Harvard alumni in PH unite for a cause
It is one of the most renowned and elite learning institutions in the world.
And back in the Philippines, the growing roster of alumni of Harvard University is equally renowned, with most counting themselves among the who’s who of the public and private sectors.
Recently, these alumni convened in Makati City to mark another year of the Harvard Club of the Philippines.
For the 2014-2016 period, the group will be headed by banker Ma. Cristina Go (Harvard MBA 1996) who takes over from lawyer Sylvette Tankiang (Harvard LLM 1986).
And as head of a high-powered group that counts as its members public and private sector movers and shakers — like three generations of the Zobel family, and local and national government officials like Vice President Jejomar Binay — Go has big plans for the organization.
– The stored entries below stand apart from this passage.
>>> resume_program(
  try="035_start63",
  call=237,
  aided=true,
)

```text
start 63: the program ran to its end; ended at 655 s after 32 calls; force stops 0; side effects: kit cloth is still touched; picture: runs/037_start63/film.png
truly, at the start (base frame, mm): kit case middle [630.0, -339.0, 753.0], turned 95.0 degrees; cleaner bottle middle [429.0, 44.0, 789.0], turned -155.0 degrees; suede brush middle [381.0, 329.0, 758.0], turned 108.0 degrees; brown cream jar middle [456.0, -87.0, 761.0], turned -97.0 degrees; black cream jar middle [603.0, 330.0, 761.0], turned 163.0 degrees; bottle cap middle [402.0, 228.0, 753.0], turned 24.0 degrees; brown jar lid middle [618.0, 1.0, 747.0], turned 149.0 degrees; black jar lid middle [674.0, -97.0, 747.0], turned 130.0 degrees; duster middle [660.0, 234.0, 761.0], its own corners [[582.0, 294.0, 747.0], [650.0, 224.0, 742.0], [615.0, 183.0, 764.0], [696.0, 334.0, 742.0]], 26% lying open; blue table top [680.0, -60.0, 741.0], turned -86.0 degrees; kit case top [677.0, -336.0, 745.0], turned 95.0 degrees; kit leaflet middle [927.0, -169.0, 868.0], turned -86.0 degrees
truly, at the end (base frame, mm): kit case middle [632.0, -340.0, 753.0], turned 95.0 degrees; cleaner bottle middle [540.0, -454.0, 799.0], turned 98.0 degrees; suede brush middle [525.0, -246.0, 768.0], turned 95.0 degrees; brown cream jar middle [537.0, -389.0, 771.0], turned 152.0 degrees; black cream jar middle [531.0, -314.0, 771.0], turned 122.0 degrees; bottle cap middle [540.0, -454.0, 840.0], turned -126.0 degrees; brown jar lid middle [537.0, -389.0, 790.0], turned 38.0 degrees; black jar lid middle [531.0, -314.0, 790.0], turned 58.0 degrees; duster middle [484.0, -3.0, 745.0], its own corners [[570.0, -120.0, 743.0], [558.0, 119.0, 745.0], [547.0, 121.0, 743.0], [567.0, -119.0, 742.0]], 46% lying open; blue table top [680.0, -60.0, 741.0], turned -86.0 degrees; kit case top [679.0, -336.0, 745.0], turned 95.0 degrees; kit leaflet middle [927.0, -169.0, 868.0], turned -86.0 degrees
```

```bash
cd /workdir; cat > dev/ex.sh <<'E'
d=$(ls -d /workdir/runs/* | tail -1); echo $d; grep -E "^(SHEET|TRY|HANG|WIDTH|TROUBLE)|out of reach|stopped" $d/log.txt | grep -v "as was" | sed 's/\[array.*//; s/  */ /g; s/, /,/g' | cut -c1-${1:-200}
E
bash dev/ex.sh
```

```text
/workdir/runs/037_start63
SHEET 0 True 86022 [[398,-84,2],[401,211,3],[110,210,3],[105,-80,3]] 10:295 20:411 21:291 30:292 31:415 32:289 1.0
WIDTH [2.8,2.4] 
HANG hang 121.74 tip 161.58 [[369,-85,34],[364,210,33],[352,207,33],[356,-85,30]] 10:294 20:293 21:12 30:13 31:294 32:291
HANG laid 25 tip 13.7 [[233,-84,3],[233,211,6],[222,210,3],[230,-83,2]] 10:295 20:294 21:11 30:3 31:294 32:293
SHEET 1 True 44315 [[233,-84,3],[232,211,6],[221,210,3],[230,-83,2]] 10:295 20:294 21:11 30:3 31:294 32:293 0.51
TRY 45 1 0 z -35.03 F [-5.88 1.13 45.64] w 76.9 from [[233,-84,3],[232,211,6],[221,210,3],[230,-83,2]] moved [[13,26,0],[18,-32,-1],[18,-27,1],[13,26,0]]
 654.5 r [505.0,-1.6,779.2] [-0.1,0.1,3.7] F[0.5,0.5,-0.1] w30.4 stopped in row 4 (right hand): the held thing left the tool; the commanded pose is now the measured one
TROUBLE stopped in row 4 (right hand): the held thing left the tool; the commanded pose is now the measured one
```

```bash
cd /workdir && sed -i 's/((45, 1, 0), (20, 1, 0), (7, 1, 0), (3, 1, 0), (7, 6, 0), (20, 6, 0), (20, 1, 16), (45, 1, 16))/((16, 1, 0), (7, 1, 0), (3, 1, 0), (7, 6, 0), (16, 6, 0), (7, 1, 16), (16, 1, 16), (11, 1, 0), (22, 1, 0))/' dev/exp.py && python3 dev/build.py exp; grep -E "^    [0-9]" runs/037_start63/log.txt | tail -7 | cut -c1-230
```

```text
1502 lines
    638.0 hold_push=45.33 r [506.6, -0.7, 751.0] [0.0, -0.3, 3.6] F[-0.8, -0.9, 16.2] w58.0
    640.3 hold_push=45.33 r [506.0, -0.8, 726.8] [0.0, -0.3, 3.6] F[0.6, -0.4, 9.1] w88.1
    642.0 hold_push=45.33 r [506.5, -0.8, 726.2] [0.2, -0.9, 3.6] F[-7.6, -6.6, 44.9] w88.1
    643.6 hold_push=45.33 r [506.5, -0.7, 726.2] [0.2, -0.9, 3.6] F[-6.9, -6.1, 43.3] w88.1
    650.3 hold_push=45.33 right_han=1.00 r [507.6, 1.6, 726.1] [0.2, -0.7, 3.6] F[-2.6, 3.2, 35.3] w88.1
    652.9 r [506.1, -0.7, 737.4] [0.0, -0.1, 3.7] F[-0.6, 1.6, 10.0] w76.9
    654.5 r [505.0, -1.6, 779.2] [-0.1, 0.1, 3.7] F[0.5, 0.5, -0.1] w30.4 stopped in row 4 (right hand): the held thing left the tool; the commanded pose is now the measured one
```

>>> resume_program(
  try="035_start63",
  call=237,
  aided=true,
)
At the top of Go’s to-do list is an initiative she calls “One Harvard”.
At its core is a move to unify the four different Harvard Clubs in the country, each of which is composed of alumni from the university’s four main programs: the law school, the business school, the Kennedy School of Government and the undergraduate college.
Each sub-unit of the umbrella Harvard Club has over 200 members. Together, these alumni can do more.
“What we want is to have stronger collaboration among alumni from these schools,” Go said. “We want our members to be more engaged in our activities and advocacies.”
Go also wants to set up a permanent office for the organization, with a shared secretariat for all the four sub-groups to foster regular communication (including via increasingly popular social media platforms).
At the same time, the organization wants to make sure that Philippine-based Harvard graduates stick as close as possible to the ideals of excellence espoused by the university, even when they’re half a world away.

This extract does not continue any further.